Hal ini bukan berarti pembatasan kebebasan berpikir, melainkan merupakan penjagaan
terhadap akal agar tidak terjebak kepada jurang kesesatan, kendati sebesar apa pun akal itu.
Jalan ini adalah jalan orang-orang saleh yang telah ber-ma’rifah dengan keagungan Dzat
Allah dan kemuliaan qudrat-Nya.
2. Al-Asmaul-Husna
Sesungguhnya, Allah SWT memperkenalkan diri kepada makhluk-Nya dengan asma’ dan
sifat-sifat yang sesuai dengan kemuliaan-Nya. Rasulullah saw. bersabda,
“Bagi Allah sembilan puluh sembilan nama, seratus kurang satu. Tidaklah seseorang
menghafalnya kecuali ia akan masuk surga. Dan Dia itu witr (ganjil) dan mencintai yang
ganjil.” (HR Bukhari dan Muslim, dari Abu Hurairah)
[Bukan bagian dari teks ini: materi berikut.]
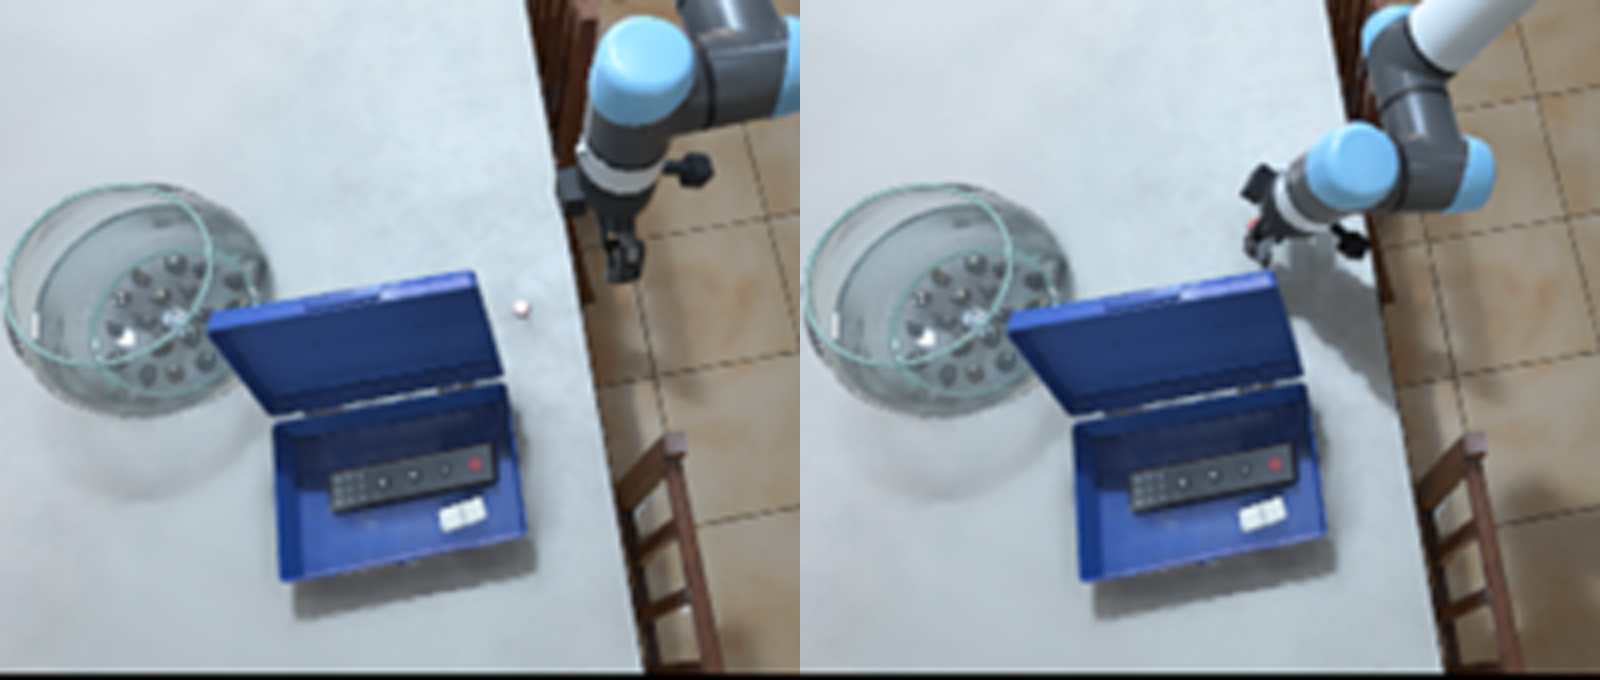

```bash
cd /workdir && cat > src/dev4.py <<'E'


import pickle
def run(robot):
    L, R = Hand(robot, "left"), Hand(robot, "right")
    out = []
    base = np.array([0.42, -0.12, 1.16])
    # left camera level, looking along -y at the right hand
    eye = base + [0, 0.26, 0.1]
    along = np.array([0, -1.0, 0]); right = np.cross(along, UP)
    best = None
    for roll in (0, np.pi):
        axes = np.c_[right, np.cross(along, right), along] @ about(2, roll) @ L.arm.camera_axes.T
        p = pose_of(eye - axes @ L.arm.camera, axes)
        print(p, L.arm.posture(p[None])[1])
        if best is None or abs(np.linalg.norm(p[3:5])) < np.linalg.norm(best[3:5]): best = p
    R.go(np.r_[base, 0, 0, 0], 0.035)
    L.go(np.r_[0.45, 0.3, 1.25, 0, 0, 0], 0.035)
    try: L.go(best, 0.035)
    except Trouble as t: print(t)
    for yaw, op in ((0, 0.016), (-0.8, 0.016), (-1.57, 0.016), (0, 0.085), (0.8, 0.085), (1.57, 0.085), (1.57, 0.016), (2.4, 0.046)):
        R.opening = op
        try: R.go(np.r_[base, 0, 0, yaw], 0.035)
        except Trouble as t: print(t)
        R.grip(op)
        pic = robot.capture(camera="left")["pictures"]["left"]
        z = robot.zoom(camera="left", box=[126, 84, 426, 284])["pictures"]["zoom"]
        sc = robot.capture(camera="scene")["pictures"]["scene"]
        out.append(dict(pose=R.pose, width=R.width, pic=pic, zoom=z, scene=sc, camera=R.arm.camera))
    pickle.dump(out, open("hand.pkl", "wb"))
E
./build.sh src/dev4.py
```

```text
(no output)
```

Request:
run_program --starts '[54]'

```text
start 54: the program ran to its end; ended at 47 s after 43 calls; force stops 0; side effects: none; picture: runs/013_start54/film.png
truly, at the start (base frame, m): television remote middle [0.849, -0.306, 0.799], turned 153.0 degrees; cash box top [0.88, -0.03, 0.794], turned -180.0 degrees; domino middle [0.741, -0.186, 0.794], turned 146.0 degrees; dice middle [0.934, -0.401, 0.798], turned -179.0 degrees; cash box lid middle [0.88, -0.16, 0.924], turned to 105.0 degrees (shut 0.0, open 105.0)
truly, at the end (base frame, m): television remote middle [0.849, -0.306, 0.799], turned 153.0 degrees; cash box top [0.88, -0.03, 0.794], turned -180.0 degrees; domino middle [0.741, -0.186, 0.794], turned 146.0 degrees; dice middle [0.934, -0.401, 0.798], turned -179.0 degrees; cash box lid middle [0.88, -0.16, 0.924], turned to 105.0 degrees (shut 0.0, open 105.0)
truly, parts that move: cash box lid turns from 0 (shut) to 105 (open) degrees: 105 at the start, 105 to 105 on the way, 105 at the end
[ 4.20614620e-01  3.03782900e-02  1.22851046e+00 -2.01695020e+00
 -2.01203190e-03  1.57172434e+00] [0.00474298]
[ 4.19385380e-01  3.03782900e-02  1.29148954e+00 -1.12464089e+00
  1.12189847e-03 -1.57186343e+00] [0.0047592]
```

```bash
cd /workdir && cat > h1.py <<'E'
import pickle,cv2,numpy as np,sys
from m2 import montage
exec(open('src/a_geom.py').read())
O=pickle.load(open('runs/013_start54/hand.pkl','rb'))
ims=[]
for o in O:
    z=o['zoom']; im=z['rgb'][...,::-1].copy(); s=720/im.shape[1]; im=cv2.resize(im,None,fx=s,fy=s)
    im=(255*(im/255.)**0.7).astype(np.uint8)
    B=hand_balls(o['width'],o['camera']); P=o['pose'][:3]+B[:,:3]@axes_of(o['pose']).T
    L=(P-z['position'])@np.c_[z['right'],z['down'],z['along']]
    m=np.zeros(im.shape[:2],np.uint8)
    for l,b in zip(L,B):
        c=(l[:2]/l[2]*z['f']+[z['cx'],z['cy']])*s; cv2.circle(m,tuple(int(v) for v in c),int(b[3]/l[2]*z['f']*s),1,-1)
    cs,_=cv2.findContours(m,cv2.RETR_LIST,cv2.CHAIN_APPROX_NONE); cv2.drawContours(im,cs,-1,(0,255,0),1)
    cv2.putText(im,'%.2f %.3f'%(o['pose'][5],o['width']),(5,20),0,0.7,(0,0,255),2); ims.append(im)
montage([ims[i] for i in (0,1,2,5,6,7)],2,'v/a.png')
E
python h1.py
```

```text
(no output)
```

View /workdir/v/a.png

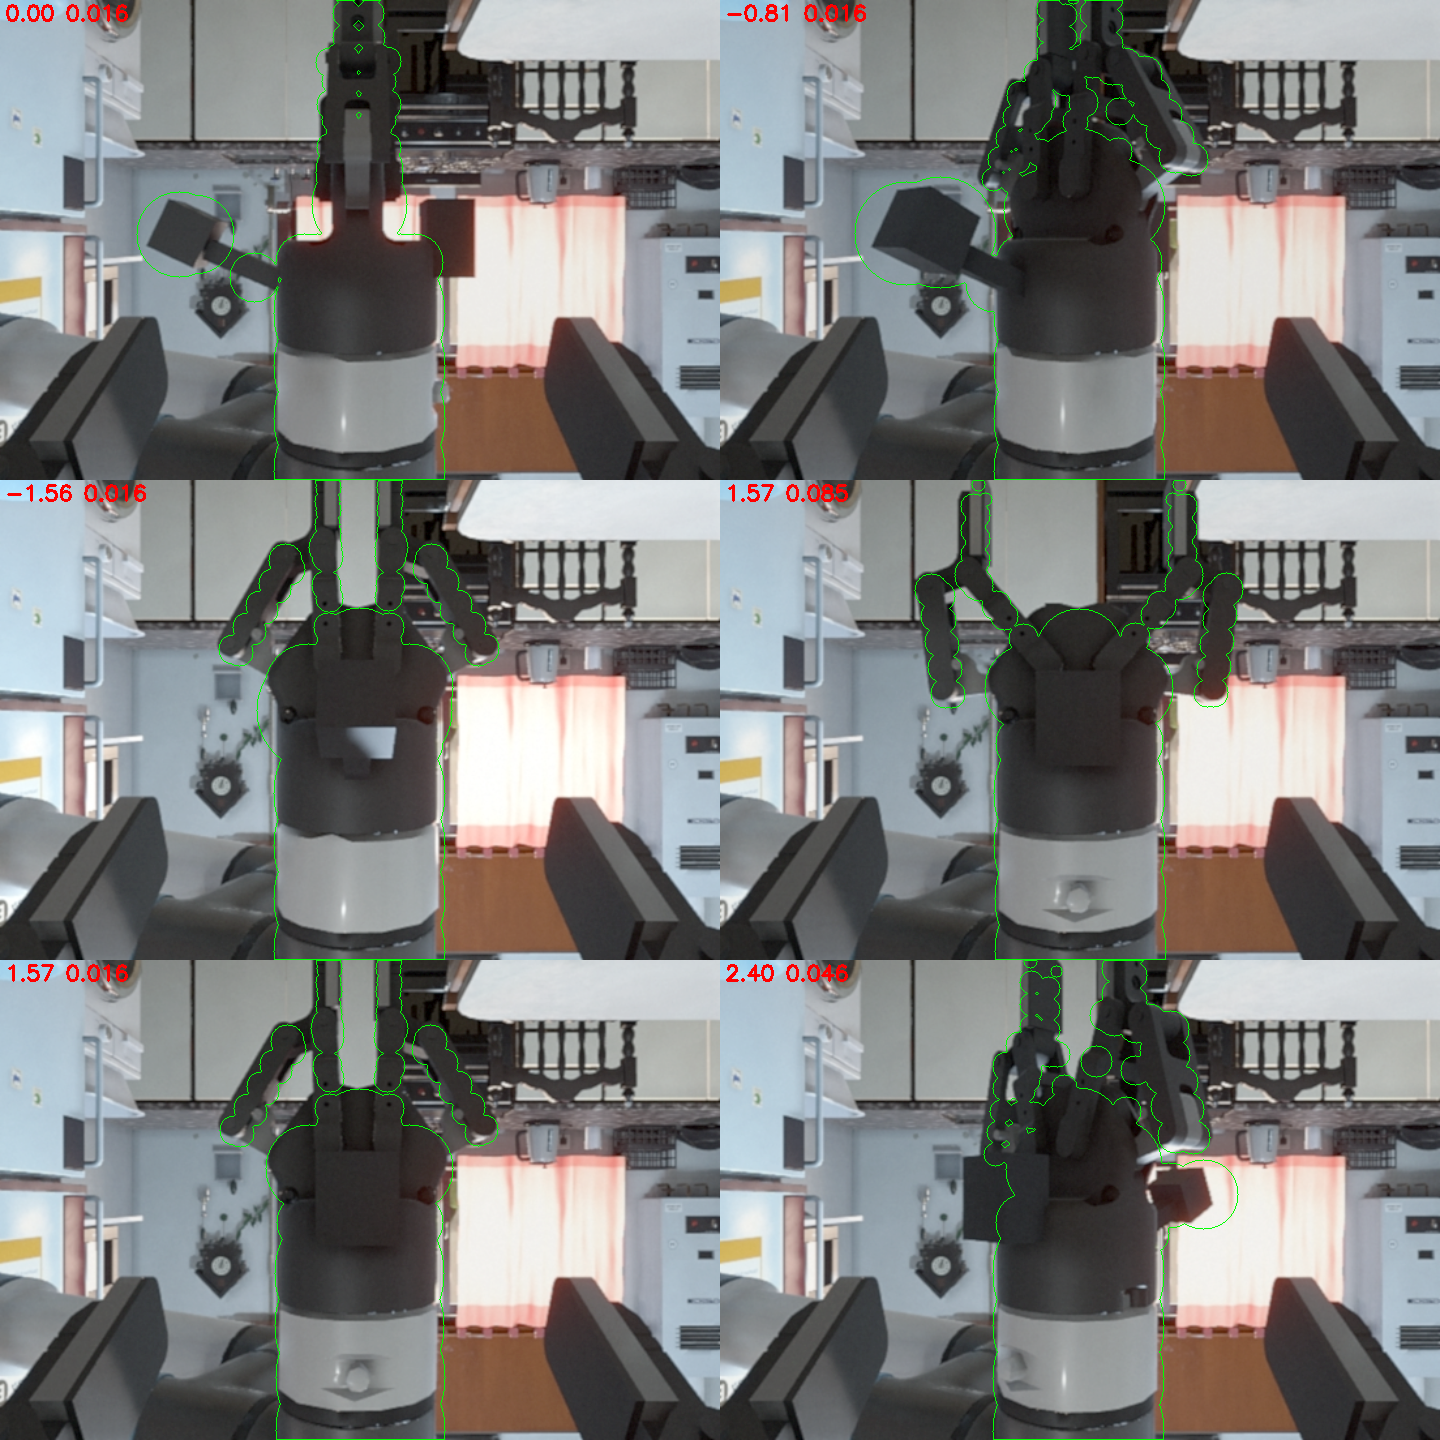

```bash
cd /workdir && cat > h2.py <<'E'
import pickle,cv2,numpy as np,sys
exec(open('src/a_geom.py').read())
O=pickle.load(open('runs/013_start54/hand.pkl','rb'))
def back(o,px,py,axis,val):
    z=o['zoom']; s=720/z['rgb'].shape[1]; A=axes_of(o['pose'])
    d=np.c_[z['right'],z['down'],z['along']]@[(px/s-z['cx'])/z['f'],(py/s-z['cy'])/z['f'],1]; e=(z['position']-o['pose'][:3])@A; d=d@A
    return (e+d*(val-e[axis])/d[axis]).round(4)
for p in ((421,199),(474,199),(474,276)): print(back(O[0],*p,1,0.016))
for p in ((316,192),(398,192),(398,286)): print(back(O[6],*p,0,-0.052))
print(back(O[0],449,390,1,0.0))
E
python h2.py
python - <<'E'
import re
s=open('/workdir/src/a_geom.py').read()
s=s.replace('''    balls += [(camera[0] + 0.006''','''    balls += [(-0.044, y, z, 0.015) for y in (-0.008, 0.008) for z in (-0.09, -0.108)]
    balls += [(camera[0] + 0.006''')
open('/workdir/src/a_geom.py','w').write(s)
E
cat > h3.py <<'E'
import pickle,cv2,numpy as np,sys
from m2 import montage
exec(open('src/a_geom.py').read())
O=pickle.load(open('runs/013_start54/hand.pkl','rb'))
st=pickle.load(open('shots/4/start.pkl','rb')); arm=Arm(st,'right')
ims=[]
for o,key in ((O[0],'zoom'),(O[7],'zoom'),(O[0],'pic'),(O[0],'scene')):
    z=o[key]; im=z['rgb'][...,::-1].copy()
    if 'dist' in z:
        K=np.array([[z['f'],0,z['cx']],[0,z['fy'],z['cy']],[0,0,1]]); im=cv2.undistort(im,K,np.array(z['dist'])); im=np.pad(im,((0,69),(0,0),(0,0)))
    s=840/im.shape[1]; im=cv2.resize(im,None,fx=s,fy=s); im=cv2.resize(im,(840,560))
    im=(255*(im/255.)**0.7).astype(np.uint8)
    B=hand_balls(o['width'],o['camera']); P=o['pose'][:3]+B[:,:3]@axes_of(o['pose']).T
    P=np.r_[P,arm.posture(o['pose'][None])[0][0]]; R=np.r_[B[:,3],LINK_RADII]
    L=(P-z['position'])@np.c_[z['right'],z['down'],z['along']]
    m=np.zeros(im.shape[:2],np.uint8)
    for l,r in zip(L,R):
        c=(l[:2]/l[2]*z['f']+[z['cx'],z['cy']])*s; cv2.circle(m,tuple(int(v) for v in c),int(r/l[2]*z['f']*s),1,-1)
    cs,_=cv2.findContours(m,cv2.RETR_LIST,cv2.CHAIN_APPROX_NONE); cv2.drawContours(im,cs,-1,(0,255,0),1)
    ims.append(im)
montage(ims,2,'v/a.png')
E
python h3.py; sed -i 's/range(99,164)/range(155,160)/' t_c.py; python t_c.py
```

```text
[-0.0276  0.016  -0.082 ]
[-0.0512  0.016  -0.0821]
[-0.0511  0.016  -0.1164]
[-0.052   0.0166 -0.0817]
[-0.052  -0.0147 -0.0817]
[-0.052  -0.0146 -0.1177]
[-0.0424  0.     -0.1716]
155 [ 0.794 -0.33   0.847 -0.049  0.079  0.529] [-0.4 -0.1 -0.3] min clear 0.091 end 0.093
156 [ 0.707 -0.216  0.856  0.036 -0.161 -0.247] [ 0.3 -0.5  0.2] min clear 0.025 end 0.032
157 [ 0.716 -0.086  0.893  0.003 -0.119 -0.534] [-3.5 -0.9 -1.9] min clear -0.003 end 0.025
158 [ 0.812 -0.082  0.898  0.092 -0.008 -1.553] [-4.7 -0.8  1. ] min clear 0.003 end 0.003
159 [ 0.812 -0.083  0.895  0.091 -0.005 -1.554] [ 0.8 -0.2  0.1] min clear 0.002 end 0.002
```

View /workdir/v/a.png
a. Nama-nama tambahan selain dari yang sembilan puluh sembilan
Sembilan puluh sembilan nama Allah ini belum mencakup semua nama Allah. Ada beberapa
hadits yang menyebutkan nama-nama Allah di luar dari yang sembilan puluh sembilan,
misalnya:
1) Al-Hannaan ‘Mahakasih’;
2) Al-Mannaan ‘Maha Pemberi anugerah’;
3) Al-Badii’ ‘Maha Pencipta yang baru’;
4) Al-Mughiits ‘Maha Pemberi pertolongan’;
5) Al-Kafiil ‘Maha Melindungi’;
6) Dzuth-Thaul ‘Memiliki Kekuasaan’;
7) Dzul-Ma’aarij ‘Memiliki tempat-tempat yang tinggi’;
8) Dzul-Fadhl ‘Yang Memiliki Keutamaan’;
9) Al-Khallaaq ‘Yang memiliki balasan’.
Berkata Abu Bakar bin al-Arabi, “Sesungguhnya, jika digabungkan nama-nama Allah
dari Al-Qur`an dan Sunnah, maka semuanya berjumlah seribu nama.” Adapun Imam
asy-Syaukani berkata, “Saya condong mengenai jumlahnya kepada apa yang tertera
dalam hadits tadi dan itu sudah cukup.”